Created by the Medicare Modernization Act of 2003, HSAs are personal medical savings accounts used in conjunction with a high-deductible health insurance plan. For smaller expenses, then, individuals pay out of their HSA -- money that can follow them from employer to employer and can accrue from year to year. Catastrophic insurance covers larger expenses.
How much could this help? Writing on this page, economist Martin Feldstein noted that a typical Blue Cross of California family policy costs $8,460 (with a $500 deductible per member). But a similar HSA-style high deductible policy costs just $3,936 (with a $2,500 deductive). The difference ($4,524), then, far exceeds the maximum additional out-of-pocket expense that the family would face if they reached the maximum deductible ($2,500). In other words, the HSA approach results in great savings. Data from eHealthInsurance, a leading online insurance brokerage, suggests that a majority (55%) of customers purchasing health insurance through the HSA approach pay less than $100 per month. Not surprisingly, about a third of these HSA-plan enrollees were previously uninsured.
HSAs have the potential, though, to do more than just save some money on premiums. Individuals empowered with health dollars will begin to act like consumers of health care.

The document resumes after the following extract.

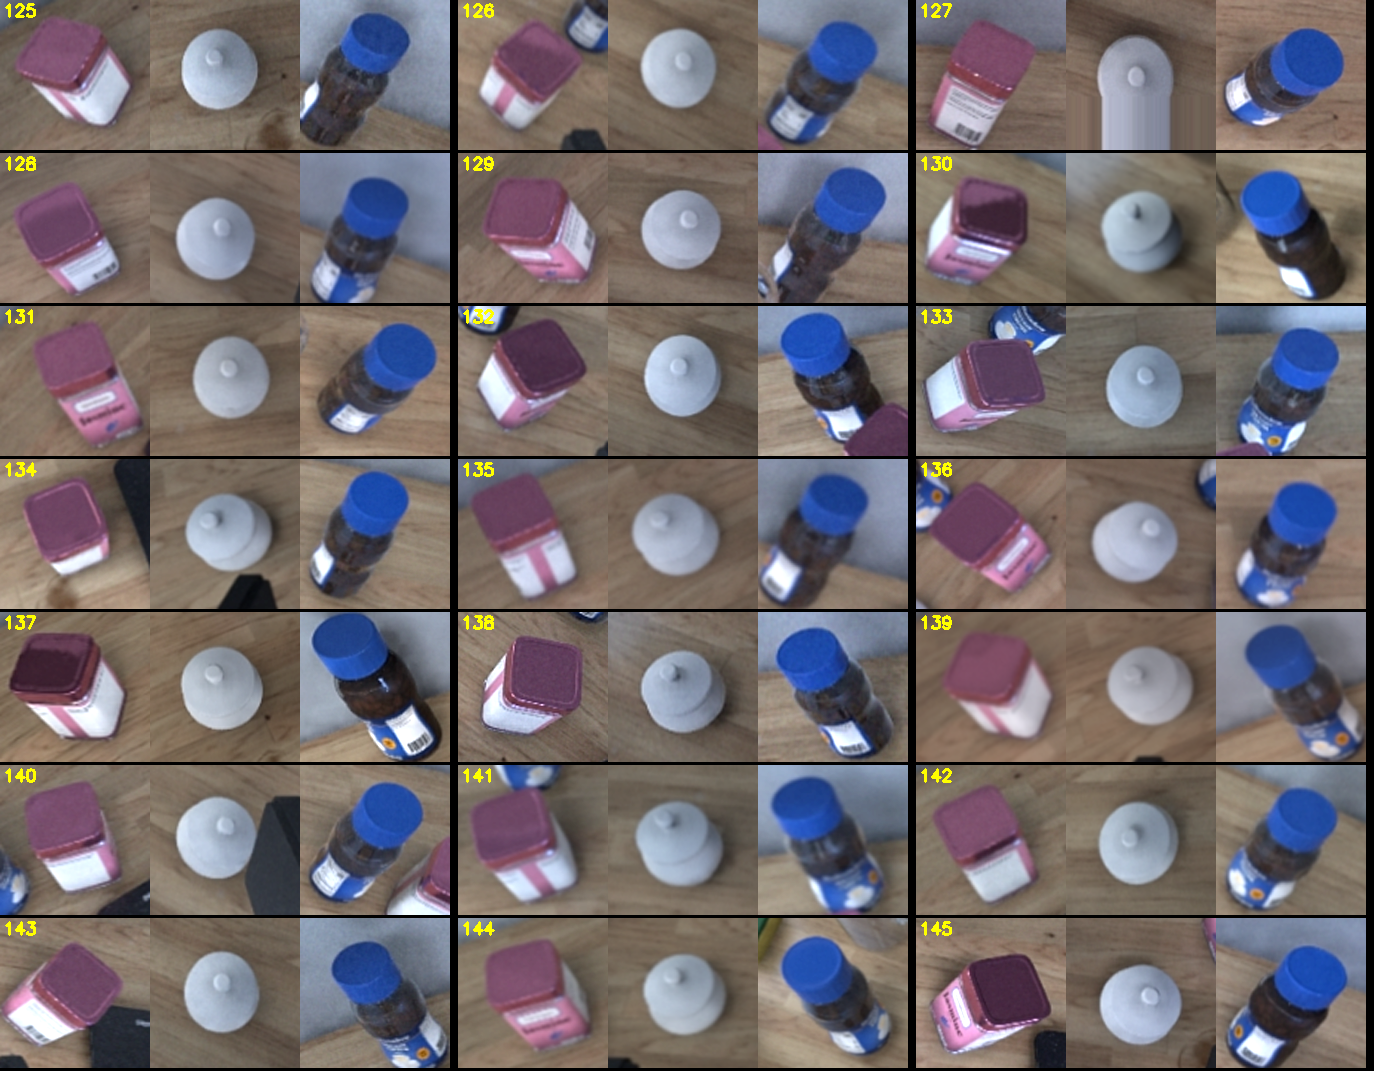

Third-party payment, in fact, will be pushed to catastrophic events. Thus, the market forces that reshaped the rest of the economy may soon transform the health industry.
Tomorrow, President Bush shouldn't just emphasize HSAs (which Sen. Kerry, incidentally, opposes). He can map out further reforms that will make health insurance more affordable:
Tax fairness. While employer contributions to health insurance are non-taxable, individuals must pay in after-tax dollars. Leveling the tax field not only makes health care more affordable, it also corrects the employer-based preference, a carry-over from World War II wage-and-price controls.
Out-of-state insurance. State regulations have decimated insurance choices and driven up the cost of coverage in many jurisdictions. Because of this, premiums for similar policies differ widely among the states. In New Jersey, according to the Coalition Against Guaranteed Issue, it now costs more to purchase a family health policy than to lease a Ferrari; while in Connecticut, similar coverage is 80% less expensive. The federal government must allow out-of-state purchases of health insurance.
Deregulation. Health care is choked by an endless list of regulations and restrictive laws that stifle innovation and result in high-cost, low-satisfaction medicine. Clinics and hospitals must comply with more than 100,000 pages of Medicare regulations. Ownership, FDA, Emtala and antitrust laws have stifled innovation further. Is there a sector of the economy that Washington regulated into efficiency?
President Bush should speak simply and clearly: A decade after Hillarycare, there is an alternative that places Americans, not government bureaucrats, in charge of their own health care. He should emphasize this tomorrow night -- and every other night of the campaign.